A team of 38 scientists was consulted. They observed that sage grouse have declined by 90 percent of their historic numbers and about half their habitat has been lost through wildfires, invasive species and human factors. They concluded, however, that the immediate threat of extinction is relatively low compared to other species.

There are hundreds of candidate species that are reviewed each year by the Fish and Wildlife Service to determine whether or not their status is improving or getting worse. Based on that review their position on the priority list could change.

The sage grouse is considered an eight on a priority scale of 12 where one is the highest priority.

This decision in essence reverses a 2004 determination by the Bush administration that the sage grouse did not need protection, a decision that a federal court later ruled was tainted by political tampering with the Interior Department’s scientific conclusions.
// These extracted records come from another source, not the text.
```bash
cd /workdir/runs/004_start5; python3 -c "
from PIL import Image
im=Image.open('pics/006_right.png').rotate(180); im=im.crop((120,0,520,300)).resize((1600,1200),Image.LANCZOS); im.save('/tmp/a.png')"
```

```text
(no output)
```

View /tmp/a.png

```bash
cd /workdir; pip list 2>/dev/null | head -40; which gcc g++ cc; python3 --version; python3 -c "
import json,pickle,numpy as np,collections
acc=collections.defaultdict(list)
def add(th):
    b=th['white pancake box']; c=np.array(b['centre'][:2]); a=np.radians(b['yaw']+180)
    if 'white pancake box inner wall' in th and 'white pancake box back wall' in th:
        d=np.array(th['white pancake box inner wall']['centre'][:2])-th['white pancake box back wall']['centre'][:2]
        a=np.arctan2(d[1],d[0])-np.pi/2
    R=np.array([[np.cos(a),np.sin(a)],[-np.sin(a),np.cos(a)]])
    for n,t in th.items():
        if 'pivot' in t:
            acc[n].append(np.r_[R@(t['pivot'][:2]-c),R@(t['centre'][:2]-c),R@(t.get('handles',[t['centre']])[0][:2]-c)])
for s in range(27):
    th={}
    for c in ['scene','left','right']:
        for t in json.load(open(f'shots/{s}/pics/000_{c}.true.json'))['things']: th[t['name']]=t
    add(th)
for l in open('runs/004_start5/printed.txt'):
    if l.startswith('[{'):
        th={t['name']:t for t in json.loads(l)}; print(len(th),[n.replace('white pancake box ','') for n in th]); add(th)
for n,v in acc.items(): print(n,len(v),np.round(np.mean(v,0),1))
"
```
In 2004, the Bush administration Interior Department decided against listing the sage grouse as endangered or threatened, despite reports from agency scientists that the bird and its habitat were in jeopardy. Three years later, a federal judge ruled that a senior Interior Department political appointee, Julie MacDonald, had intimidated agency scientists and overruled their findings. She later resigned from the department over several similar incidents.

Some Still Grousing Over Findings

Congressional Western Caucus members are squawking about Interior Secretary Ken Salazar’s proposal to further restrict public use of federal lands by listing the Greater Sage Grouse as an endangered species.

“The only good place for a sage grouse to be listed is on the menu of a French bistro,” said Rep. Jason Chaffetz, R-UT, whose 3rd District would be adversely affected by the listing.

In a March 4 letter to Salazar, 36 caucus members said that listing the grouse as endangered would not only have a “severe impact on all of our states,” it could also “potentially destroy opportunities for the renewable energy development the [Obama] administration has ardently supported” – all for a bird that’s already being successfully protected by wildlife officials at the state level.

But the Obama administration is under great political pressure to list the sage grouse as endangered. Even before the president was inaugurated, environmentalists were calling the bird “a poster child for the threats to wildlife posed by oil and gas drilling, “ and the endangered designation “a litmus test for the Obama administration.”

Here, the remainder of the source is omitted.